For weight_matchers I have a macro that takes any primitive number. It needs to clamp floats to 0.0 .. 1.0 and integers to MIN .. MAX. These are values the compiler knows in context. But I can’t seem to express that.
All I have is a value of the inferred type. Sadly I can’t x.MIN, x::MIN, or <type_of(x)>::MIN.
Edit: To make this harder, it’s a feature of this crate to be able to do everything in const . Additionally I would not want to impl any trait for all primitive types, because floats currently have unstable sizes, and integers might get arbitrary bit sizes.
As per the companion question given only a value, I can distinguish floats and integers.
whatever you are trying to do, I feel like you are emulating what you did in a different language, but not the rust way.
it's uncommon in rust to "inspect" the type of a variable and dispatch to different code based on the type, like what you did.
instead of "inspection" or "reflection", polymorphism is usually achieved through a trait, which can either be statically dispatched, or dynamically dispatched, depending on the use case.
for example, instead of this:
// not
if is_i32(x) {
let y: i32 = clamp_int(x);
// more signed integer calculation
} else if is_u32(x) {
let y: u32 = clamp_int(x);
// more unsigned calcuation
} else if is_f64(x) {
let y: f64 = clamp_floatingpoint(x);
// more floating point calculation
} else if ... {
}
it's better to use a proper abstraction like this:
trait SomeCalculation {
fn calc(self) -> Self;
}
impl SomeCalculation for i32 {
fn calc(self) -> i32 {
let y = self.clamp(MIN, MAX);
// more signed integer calculation
todo!()
}
}
impl SomeCalculation for u32 {
fn calc(self) -> u32 {
todo!()
}
}
impl SomeCalculation for f64 {
fn calc(self) -> f64 {
todo!()
}
}
//...
// can use method call syntax like this:
let x = 42i32.calc();
let y = 0.5f64.calc();
// or associated function call like this:
let x = SomeCalculation(42i32);
let y = SomeCalculation(0.5f64);
Obviously. At the same time, so sad that an info that the compiler has is so unreachable!

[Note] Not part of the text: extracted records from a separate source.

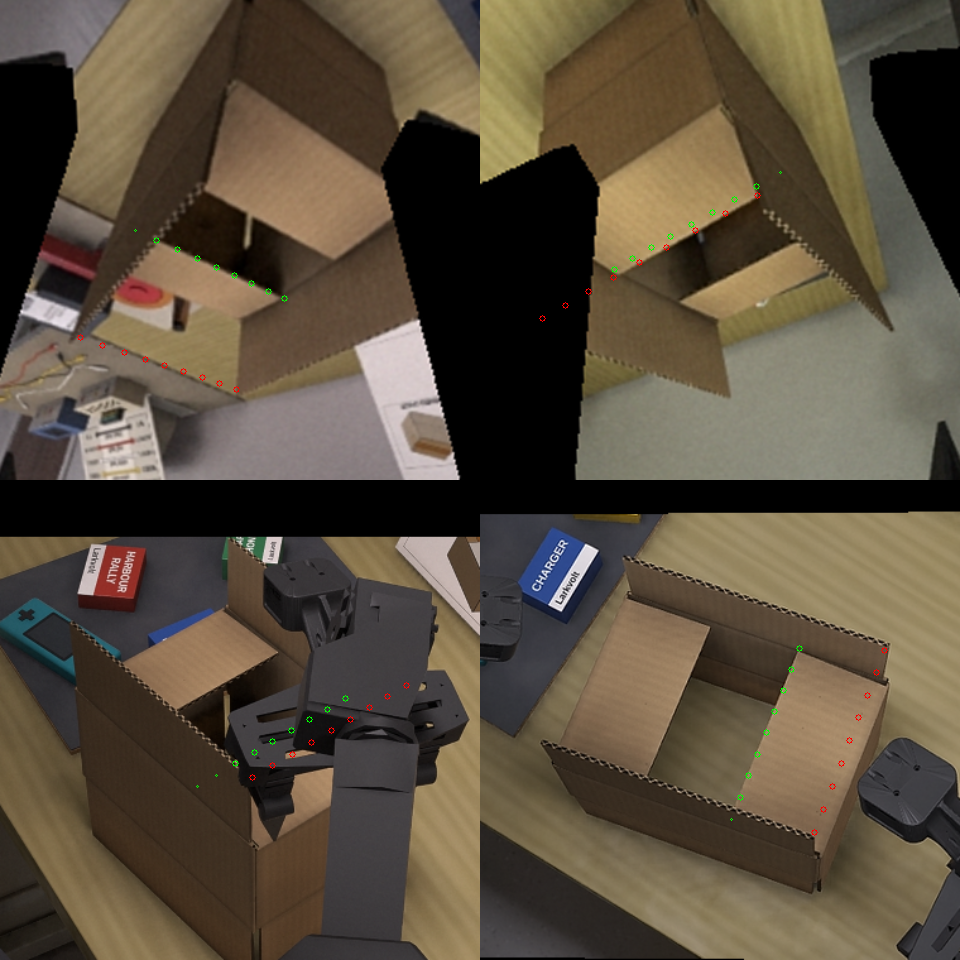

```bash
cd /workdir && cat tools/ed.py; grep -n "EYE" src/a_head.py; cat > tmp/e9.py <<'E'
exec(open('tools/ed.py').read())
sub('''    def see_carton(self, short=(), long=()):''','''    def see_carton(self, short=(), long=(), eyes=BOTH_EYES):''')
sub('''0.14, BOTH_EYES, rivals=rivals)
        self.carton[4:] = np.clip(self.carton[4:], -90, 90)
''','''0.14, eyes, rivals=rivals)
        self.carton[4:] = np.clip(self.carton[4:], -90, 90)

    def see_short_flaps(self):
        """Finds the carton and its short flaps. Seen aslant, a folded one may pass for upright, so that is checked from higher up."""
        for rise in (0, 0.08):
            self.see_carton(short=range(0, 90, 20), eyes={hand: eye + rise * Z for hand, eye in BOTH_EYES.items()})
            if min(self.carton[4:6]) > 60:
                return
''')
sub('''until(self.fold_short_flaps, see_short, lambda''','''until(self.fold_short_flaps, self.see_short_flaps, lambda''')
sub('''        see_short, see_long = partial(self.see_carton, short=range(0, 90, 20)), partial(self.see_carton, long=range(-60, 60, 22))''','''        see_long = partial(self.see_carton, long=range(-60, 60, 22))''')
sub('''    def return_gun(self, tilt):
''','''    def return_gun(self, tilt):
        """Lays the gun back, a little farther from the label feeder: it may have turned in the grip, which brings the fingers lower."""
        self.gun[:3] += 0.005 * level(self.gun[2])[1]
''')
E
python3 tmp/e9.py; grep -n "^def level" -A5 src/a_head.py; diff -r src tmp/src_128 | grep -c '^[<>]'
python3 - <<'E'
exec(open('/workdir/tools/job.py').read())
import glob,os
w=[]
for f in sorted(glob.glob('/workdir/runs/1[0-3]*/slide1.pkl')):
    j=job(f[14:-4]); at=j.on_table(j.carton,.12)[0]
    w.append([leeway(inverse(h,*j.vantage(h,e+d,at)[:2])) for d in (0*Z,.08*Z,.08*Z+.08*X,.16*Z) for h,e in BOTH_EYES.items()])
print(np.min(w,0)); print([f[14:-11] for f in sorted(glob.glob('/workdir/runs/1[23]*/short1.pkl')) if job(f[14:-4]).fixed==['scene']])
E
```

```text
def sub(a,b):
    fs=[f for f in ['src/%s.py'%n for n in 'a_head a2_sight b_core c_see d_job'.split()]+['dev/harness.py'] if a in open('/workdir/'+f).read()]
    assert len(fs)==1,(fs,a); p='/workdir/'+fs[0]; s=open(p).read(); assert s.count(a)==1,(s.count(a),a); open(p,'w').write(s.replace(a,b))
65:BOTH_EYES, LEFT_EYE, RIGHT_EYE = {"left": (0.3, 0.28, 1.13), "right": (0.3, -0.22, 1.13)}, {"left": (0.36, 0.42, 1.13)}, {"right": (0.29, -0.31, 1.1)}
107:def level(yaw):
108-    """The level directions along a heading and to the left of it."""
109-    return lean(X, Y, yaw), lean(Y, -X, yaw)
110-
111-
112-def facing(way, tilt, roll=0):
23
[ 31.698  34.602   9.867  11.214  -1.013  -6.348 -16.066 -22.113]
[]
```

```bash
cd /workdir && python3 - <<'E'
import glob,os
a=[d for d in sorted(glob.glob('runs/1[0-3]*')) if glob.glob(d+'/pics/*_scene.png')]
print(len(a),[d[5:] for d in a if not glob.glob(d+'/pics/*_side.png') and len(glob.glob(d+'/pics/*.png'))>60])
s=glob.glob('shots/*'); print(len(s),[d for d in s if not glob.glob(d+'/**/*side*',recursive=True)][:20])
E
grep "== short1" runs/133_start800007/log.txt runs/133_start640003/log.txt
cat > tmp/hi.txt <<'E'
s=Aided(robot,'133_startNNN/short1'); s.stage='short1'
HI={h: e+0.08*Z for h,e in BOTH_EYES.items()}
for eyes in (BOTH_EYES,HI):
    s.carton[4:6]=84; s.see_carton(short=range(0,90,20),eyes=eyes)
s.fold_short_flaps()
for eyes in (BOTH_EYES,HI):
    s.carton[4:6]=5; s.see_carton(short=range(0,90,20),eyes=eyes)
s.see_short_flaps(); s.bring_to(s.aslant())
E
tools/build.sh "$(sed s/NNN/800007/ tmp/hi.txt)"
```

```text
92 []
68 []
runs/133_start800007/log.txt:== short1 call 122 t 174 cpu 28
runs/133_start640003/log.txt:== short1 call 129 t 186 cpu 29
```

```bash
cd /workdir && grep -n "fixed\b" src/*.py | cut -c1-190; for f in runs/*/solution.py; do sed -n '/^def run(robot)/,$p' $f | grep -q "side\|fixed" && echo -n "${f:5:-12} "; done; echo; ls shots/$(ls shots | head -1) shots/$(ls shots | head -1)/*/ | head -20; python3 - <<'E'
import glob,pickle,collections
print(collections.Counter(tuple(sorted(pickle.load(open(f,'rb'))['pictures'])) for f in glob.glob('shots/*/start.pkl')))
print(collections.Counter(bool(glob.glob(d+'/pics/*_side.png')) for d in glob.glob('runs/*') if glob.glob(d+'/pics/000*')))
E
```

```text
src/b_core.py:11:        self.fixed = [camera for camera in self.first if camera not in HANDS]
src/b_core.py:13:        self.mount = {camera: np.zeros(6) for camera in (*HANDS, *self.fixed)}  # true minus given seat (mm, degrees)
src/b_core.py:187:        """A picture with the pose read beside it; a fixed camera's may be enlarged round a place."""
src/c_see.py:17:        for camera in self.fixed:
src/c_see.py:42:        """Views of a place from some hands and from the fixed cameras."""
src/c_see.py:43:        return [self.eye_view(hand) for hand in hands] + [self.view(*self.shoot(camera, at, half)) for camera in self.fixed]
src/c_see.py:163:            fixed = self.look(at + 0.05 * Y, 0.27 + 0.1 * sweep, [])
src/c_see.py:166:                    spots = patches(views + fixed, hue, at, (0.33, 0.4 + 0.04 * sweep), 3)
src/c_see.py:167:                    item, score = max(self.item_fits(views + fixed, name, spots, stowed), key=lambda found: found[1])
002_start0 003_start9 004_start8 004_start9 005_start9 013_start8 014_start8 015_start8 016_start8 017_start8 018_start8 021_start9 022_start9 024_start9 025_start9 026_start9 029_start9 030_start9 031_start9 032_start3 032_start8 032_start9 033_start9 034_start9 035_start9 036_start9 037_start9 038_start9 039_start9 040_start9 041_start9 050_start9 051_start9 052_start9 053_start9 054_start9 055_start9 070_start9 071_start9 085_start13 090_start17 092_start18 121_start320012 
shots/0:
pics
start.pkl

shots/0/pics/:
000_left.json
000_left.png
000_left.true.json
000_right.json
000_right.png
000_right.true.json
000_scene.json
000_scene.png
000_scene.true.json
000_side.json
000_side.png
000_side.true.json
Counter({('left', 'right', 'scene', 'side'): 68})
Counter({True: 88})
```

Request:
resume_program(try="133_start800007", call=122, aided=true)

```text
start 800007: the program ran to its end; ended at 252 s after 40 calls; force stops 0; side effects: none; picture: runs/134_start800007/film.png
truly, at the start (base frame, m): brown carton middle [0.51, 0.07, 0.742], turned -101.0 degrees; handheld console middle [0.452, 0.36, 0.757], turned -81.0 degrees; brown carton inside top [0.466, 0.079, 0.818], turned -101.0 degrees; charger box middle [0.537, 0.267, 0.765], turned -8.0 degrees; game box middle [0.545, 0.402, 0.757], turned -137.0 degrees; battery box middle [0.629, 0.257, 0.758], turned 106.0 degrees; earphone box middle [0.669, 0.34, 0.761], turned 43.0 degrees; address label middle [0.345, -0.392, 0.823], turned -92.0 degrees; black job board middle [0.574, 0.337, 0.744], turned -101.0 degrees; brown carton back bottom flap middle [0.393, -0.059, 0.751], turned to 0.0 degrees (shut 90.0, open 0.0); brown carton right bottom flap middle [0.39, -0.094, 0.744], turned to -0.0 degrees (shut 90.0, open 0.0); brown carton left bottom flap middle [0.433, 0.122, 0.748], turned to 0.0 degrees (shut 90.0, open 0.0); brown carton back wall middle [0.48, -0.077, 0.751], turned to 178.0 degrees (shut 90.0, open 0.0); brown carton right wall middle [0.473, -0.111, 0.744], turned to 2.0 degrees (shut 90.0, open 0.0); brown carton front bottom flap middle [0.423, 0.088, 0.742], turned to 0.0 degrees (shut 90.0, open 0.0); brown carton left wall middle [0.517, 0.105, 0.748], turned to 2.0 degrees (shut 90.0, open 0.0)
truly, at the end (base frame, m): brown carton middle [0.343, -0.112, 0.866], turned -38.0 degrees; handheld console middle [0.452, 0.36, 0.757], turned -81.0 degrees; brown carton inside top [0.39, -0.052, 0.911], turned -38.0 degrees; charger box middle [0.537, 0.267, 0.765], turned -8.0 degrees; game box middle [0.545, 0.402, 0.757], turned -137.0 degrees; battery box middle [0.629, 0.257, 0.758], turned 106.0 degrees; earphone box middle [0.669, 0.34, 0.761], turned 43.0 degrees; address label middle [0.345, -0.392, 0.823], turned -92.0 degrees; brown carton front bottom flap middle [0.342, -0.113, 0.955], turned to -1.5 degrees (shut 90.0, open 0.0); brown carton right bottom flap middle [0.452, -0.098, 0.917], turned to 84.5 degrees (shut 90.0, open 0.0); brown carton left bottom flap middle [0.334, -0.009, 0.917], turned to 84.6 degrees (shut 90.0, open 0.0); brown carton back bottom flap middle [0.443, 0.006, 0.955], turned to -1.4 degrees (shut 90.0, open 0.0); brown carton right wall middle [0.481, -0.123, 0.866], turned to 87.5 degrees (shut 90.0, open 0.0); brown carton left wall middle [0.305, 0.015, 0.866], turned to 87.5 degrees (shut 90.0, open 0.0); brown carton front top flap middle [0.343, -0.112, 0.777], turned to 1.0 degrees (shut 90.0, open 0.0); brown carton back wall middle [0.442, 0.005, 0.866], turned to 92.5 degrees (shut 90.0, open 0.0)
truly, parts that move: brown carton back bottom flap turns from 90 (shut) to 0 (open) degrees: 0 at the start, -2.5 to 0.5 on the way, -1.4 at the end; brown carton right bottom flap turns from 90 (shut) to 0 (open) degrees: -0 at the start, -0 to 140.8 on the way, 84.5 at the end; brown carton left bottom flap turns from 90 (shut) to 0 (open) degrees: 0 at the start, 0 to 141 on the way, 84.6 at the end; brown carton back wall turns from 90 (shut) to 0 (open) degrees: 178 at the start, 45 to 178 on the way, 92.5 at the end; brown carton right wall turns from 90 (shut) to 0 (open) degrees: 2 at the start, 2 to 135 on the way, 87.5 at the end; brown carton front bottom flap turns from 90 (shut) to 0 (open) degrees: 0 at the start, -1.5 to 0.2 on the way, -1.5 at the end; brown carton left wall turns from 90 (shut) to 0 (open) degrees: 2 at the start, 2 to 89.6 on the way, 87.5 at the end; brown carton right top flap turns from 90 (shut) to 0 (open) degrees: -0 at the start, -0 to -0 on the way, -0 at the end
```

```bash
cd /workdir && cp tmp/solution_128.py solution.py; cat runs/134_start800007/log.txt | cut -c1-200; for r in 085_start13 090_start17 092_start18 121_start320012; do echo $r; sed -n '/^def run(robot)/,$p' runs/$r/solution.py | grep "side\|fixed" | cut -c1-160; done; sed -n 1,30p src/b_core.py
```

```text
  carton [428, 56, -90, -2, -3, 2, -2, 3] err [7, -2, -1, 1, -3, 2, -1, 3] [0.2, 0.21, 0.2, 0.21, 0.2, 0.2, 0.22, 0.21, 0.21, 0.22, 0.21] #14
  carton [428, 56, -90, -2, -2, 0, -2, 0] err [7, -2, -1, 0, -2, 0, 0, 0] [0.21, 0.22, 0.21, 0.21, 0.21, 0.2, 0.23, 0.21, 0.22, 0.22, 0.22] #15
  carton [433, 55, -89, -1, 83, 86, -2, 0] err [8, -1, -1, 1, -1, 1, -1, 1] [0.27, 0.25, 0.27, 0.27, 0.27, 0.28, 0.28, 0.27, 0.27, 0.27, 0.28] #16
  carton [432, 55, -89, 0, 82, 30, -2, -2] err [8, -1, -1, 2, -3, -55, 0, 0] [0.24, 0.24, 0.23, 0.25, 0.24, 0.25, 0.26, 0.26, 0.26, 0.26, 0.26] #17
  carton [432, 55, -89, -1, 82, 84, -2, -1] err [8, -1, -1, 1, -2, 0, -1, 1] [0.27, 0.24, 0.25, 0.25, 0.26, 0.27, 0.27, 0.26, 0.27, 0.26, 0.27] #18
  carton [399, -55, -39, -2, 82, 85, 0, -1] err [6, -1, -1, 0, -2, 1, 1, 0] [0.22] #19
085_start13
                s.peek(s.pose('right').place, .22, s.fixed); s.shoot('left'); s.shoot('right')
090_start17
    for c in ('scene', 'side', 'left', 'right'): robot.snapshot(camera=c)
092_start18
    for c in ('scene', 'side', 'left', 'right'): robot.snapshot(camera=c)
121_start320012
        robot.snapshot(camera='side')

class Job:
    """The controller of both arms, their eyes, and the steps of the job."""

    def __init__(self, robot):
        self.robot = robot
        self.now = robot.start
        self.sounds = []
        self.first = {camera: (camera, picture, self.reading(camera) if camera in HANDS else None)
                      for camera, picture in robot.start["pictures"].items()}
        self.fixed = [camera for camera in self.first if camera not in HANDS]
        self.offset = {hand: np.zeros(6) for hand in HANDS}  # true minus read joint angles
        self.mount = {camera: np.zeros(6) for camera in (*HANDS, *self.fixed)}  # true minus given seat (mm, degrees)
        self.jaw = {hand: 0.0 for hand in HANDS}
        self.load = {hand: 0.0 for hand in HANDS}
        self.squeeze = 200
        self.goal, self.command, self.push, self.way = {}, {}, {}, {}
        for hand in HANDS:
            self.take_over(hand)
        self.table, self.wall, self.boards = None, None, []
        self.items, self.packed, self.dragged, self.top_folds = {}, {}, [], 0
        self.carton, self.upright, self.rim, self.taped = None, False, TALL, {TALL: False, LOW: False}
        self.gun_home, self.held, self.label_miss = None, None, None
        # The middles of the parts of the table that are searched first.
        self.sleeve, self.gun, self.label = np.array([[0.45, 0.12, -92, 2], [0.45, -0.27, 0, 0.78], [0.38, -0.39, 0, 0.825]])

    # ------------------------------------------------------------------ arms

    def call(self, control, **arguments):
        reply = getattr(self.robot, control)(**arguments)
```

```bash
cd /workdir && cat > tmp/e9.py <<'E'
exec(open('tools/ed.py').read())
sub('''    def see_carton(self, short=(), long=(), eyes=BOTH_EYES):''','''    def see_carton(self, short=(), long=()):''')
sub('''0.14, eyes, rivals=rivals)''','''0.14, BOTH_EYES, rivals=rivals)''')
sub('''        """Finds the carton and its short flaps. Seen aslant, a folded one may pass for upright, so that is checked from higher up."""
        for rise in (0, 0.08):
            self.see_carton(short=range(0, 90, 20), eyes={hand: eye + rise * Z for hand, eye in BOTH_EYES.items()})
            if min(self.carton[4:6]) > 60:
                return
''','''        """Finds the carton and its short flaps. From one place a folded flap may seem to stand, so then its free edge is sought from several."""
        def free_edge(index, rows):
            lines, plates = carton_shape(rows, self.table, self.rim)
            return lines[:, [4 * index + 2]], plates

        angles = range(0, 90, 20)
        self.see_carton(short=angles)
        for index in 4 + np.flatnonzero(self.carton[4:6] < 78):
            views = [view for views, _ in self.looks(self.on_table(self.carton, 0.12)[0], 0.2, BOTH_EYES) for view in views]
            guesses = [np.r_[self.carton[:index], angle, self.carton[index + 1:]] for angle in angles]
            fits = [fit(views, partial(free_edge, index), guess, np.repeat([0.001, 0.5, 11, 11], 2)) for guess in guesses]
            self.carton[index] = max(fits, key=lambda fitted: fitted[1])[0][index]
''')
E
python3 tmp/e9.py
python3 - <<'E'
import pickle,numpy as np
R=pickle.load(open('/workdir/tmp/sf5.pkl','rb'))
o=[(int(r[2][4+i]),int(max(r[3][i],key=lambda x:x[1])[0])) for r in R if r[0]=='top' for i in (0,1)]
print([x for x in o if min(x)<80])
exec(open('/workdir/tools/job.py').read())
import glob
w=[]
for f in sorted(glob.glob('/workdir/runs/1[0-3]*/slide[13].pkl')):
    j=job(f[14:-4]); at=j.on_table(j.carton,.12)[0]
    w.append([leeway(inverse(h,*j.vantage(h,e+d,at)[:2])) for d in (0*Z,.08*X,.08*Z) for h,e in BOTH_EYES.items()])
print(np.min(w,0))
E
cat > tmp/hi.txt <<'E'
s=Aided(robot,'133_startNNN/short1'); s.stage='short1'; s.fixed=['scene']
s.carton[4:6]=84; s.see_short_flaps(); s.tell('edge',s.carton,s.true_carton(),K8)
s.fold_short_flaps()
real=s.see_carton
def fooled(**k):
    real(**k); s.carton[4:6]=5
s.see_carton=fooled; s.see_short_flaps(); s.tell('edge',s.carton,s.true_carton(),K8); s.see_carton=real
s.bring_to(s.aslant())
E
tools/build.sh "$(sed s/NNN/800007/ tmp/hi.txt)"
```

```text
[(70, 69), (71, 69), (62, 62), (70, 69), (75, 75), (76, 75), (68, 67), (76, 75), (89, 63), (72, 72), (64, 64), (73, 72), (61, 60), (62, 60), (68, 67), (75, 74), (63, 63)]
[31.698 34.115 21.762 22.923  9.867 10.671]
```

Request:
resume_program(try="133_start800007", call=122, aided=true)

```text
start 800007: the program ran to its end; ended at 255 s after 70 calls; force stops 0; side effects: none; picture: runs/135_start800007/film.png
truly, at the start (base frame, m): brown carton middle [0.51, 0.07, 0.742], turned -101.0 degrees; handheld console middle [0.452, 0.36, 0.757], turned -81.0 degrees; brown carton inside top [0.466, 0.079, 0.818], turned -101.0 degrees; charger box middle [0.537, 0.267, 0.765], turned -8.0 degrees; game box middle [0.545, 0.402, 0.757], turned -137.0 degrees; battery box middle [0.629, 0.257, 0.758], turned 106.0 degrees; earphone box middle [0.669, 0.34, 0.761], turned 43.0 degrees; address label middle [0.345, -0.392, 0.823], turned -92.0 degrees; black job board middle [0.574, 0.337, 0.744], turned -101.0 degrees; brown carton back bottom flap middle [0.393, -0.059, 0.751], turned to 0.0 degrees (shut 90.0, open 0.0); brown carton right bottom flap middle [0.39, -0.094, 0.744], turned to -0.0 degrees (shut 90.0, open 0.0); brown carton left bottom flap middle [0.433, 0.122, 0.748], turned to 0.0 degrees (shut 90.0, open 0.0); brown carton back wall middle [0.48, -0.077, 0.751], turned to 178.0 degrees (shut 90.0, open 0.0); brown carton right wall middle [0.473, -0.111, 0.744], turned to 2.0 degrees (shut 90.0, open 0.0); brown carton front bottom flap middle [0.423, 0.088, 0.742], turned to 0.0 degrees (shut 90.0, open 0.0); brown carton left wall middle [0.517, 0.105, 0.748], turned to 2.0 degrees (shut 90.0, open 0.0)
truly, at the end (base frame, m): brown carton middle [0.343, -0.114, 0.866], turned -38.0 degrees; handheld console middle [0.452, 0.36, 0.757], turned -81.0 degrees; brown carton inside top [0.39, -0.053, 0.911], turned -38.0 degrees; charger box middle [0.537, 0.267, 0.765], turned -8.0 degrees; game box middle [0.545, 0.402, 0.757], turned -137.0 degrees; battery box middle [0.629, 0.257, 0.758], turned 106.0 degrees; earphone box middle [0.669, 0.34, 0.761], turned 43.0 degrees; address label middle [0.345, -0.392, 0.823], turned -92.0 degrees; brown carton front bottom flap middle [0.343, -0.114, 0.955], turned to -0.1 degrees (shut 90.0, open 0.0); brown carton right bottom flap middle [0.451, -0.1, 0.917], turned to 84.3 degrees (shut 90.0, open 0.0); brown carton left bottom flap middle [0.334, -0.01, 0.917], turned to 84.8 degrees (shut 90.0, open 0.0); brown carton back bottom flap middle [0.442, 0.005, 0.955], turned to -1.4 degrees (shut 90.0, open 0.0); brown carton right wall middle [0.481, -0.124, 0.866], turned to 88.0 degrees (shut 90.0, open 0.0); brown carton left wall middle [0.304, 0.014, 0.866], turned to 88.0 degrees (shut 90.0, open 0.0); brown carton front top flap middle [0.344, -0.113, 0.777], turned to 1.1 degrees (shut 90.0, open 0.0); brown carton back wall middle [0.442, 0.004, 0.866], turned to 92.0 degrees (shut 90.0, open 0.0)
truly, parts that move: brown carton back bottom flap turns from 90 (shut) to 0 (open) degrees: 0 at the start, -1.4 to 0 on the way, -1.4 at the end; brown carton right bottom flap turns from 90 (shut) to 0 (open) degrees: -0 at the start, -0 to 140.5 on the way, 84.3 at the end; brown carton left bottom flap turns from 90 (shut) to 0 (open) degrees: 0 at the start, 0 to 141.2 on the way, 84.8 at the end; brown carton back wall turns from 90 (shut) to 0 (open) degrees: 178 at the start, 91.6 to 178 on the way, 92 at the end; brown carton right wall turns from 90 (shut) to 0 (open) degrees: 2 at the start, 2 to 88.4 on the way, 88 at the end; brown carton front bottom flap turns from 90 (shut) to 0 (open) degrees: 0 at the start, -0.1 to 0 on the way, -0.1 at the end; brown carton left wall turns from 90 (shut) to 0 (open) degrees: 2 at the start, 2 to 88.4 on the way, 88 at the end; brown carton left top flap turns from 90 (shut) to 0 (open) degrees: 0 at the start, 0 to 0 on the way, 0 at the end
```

My mistake that I had failed to repeat that I need this in const. And at a time where new numeric types are being introduced unstably it is impossible to cover them all.
What I really needed was just the natural range of each primitive integral type, aka t::MIN..=t::MAX without having the type name. Since Rust hides that info from macro/inferred type/generic, I was only trying to find a workaround.
The day after publishing such a hack as weight_matchers 0.4.0, I stumbled across the solution: the very two constants I need are obtainable by other means. Casting too big floats to integers saturates to MIN and MAX. But I don’t know which type to cast to, and .into() is not available here. But what if inferred casting works? To my joy, it does: we can get the values like f32::NEG_INFINITY as _. This allows deriving the total range for all primitive integral types.